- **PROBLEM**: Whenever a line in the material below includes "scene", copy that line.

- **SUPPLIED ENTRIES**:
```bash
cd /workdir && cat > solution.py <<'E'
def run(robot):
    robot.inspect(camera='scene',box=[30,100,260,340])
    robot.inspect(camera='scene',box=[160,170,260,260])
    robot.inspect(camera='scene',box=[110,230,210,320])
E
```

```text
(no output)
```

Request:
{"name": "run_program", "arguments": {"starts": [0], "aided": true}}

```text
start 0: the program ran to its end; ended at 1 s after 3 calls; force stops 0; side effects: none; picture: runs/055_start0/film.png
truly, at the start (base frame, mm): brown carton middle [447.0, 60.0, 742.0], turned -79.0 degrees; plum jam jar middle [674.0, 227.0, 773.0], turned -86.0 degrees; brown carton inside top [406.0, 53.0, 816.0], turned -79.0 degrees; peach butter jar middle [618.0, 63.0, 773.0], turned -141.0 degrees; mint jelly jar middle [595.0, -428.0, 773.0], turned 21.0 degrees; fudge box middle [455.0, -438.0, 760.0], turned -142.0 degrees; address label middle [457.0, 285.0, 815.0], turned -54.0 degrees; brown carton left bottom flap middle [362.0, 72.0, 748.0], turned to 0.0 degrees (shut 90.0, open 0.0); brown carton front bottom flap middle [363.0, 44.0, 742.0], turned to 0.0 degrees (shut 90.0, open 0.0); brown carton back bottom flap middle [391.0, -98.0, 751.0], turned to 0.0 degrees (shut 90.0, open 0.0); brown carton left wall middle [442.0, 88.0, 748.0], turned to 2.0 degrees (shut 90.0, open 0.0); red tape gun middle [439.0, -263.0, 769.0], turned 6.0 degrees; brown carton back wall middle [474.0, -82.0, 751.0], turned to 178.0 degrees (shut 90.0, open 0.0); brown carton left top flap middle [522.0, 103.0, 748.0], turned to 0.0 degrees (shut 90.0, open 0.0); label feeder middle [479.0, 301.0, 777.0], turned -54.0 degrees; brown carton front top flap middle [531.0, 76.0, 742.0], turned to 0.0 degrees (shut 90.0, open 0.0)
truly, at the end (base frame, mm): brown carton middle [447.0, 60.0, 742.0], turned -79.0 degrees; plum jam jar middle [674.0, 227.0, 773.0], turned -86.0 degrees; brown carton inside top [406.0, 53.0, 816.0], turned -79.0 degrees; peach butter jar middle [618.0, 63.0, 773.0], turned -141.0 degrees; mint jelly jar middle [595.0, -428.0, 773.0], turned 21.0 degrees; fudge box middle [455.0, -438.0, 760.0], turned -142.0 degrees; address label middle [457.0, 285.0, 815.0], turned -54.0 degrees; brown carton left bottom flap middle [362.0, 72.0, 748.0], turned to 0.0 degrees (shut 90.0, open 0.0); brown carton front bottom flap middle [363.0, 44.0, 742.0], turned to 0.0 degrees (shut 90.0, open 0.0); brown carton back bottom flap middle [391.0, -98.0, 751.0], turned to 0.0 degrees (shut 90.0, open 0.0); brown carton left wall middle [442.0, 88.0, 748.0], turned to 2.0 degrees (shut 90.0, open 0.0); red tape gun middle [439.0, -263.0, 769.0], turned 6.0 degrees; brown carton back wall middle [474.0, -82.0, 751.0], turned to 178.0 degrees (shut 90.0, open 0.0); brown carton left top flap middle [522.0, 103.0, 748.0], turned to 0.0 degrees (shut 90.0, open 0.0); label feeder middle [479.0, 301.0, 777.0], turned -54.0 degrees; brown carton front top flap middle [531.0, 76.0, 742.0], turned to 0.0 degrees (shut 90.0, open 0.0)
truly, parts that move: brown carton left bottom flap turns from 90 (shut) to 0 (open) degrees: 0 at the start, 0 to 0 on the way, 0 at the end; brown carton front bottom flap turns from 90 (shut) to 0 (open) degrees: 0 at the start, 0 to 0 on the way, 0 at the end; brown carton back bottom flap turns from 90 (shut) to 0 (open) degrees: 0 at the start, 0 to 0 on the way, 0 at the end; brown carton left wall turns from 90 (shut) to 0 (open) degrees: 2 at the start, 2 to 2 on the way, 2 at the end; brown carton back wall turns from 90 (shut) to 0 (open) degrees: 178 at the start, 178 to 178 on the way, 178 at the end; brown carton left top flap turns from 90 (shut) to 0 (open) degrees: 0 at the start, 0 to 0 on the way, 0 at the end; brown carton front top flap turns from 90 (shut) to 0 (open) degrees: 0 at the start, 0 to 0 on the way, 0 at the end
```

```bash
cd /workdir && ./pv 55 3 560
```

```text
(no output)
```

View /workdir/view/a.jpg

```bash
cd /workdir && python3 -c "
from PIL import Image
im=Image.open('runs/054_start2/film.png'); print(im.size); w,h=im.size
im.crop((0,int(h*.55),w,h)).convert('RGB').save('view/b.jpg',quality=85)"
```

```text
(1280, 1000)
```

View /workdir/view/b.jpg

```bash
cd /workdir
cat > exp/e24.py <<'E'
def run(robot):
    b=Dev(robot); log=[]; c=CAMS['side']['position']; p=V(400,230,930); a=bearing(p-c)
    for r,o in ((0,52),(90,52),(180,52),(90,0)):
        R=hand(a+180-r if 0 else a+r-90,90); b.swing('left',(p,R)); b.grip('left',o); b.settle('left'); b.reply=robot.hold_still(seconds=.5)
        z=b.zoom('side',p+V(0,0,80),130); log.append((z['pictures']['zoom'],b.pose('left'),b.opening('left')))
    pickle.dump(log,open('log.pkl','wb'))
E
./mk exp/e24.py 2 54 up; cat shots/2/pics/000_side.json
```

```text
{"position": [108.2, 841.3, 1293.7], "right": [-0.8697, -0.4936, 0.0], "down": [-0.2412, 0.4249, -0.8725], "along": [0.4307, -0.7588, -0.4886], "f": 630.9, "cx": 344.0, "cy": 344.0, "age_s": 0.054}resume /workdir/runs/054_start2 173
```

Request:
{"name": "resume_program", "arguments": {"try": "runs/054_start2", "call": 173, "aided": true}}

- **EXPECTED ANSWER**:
    robot.inspect(camera='scene',box=[30,100,260,340])
    robot.inspect(camera='scene',box=[160,170,260,260])
    robot.inspect(camera='scene',box=[110,230,210,320])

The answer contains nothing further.